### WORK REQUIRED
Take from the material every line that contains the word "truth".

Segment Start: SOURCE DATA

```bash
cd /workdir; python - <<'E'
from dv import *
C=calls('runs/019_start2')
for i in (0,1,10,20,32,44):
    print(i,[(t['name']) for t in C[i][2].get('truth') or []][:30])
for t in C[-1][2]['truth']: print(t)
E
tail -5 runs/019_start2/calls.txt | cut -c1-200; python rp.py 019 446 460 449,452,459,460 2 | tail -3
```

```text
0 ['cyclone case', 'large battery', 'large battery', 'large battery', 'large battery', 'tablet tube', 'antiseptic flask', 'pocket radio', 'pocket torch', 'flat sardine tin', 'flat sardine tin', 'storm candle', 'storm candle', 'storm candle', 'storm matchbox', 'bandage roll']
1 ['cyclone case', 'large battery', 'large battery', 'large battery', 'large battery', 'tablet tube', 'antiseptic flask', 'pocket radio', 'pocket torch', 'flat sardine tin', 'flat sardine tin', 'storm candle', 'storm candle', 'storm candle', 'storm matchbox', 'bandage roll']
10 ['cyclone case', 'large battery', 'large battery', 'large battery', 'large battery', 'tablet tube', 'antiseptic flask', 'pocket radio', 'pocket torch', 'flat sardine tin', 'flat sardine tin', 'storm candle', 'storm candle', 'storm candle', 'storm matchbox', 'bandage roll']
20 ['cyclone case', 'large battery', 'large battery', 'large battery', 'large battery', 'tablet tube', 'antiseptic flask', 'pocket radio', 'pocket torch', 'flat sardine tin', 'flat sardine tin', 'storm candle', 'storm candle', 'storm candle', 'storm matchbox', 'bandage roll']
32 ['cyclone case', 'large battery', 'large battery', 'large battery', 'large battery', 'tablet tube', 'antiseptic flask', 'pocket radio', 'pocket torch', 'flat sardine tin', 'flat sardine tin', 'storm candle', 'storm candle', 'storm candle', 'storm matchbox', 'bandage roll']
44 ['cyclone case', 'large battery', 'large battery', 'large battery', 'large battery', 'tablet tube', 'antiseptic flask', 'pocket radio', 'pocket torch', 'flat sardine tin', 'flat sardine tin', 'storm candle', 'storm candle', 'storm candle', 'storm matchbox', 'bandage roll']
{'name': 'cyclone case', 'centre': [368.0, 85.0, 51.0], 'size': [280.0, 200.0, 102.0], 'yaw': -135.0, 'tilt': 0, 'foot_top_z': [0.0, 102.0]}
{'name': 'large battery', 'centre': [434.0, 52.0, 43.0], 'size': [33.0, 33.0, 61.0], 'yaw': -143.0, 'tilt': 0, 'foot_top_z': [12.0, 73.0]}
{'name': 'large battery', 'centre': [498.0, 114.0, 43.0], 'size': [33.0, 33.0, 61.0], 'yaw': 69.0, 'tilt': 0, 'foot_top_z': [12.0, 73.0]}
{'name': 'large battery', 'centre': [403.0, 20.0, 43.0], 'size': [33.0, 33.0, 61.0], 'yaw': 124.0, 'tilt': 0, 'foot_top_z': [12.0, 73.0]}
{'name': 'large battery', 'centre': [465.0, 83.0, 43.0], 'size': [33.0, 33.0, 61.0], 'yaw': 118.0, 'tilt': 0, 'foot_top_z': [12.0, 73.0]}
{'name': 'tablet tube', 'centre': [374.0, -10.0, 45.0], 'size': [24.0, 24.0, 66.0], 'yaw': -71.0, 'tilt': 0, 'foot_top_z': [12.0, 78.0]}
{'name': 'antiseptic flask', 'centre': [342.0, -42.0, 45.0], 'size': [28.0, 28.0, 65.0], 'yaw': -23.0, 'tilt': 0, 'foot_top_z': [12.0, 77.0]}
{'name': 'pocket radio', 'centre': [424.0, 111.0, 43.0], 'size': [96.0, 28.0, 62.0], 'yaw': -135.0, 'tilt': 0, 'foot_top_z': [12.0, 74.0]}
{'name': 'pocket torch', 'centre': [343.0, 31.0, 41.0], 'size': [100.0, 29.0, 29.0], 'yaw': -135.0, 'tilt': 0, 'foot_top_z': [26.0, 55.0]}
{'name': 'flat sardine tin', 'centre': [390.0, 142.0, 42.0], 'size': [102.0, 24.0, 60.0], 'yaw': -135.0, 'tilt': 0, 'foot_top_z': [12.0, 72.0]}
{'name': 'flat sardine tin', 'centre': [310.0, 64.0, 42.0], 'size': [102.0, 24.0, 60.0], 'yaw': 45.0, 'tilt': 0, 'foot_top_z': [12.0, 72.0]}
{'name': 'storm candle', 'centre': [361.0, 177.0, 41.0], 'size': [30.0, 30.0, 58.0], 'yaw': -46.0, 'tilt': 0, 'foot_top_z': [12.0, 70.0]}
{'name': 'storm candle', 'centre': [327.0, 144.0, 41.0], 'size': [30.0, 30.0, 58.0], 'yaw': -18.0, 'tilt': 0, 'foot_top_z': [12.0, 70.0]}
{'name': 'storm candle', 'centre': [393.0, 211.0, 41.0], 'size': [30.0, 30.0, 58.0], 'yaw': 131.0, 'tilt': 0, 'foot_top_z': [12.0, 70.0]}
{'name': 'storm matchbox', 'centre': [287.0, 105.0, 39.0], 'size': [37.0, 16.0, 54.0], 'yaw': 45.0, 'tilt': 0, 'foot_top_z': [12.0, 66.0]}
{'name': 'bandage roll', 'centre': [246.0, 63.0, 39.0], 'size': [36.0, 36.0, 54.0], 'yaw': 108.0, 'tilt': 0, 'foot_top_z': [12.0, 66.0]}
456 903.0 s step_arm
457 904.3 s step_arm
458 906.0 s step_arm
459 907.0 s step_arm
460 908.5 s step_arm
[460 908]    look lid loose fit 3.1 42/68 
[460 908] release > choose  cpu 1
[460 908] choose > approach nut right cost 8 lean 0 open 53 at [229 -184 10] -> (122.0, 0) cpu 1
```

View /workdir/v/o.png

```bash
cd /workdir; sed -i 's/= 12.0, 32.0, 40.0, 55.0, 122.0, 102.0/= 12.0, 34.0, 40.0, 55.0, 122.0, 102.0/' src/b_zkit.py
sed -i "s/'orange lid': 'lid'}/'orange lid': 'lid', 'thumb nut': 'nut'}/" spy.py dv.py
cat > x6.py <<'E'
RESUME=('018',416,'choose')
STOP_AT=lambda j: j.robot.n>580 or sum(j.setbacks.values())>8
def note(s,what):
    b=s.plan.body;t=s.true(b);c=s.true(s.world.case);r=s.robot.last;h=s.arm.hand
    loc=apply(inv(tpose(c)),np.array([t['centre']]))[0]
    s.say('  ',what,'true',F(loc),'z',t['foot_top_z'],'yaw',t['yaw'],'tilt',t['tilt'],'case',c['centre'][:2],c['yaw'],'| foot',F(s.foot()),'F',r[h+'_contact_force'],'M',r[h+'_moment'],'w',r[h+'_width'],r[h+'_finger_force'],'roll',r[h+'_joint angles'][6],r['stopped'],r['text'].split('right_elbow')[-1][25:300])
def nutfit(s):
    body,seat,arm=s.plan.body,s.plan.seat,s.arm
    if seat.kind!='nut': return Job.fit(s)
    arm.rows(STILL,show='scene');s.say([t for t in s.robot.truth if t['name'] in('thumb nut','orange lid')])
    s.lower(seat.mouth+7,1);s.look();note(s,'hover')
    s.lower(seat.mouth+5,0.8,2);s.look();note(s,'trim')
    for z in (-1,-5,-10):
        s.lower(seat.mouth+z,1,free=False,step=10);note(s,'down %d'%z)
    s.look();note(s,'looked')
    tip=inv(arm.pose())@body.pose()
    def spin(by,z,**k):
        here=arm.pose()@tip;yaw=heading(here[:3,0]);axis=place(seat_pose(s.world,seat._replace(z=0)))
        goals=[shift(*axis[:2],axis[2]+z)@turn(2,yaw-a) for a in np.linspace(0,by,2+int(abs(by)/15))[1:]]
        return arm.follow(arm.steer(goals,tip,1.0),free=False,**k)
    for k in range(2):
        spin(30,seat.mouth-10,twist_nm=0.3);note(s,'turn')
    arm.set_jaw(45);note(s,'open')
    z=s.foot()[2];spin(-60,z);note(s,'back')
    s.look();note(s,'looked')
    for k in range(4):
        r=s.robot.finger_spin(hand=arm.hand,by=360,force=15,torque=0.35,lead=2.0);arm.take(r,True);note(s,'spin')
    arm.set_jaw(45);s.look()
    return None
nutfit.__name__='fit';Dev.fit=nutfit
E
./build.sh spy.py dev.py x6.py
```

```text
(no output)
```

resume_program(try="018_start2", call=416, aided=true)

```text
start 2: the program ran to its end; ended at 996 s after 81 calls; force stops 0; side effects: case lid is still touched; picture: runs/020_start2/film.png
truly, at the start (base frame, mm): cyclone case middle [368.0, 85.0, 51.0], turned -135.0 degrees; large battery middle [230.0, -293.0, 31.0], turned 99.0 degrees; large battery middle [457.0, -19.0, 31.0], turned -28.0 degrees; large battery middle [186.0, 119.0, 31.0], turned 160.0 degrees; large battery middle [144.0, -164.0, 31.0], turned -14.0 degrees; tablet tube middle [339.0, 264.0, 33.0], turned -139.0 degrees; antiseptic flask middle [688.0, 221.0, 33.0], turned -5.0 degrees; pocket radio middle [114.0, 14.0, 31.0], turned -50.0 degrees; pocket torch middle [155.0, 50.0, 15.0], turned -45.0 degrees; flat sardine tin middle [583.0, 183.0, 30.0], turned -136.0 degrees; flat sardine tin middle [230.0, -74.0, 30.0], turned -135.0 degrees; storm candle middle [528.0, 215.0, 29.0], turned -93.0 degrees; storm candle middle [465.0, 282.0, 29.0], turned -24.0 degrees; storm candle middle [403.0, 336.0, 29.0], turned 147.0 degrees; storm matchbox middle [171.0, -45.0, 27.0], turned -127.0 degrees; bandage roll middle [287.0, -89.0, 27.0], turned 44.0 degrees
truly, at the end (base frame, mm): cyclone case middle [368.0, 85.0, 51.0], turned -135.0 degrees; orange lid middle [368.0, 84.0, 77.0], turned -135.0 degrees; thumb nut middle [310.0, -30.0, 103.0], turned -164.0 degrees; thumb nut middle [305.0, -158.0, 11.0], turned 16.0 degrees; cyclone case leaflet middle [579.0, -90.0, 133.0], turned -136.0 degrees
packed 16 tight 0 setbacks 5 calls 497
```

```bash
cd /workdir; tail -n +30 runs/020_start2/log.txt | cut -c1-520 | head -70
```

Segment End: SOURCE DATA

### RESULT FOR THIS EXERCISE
    print(i,[(t['name']) for t in C[i][2].get('truth') or []][:30])
for t in C[-1][2]['truth']: print(t)
    arm.rows(STILL,show='scene');s.say([t for t in s.robot.truth if t['name'] in('thumb nut','orange lid')])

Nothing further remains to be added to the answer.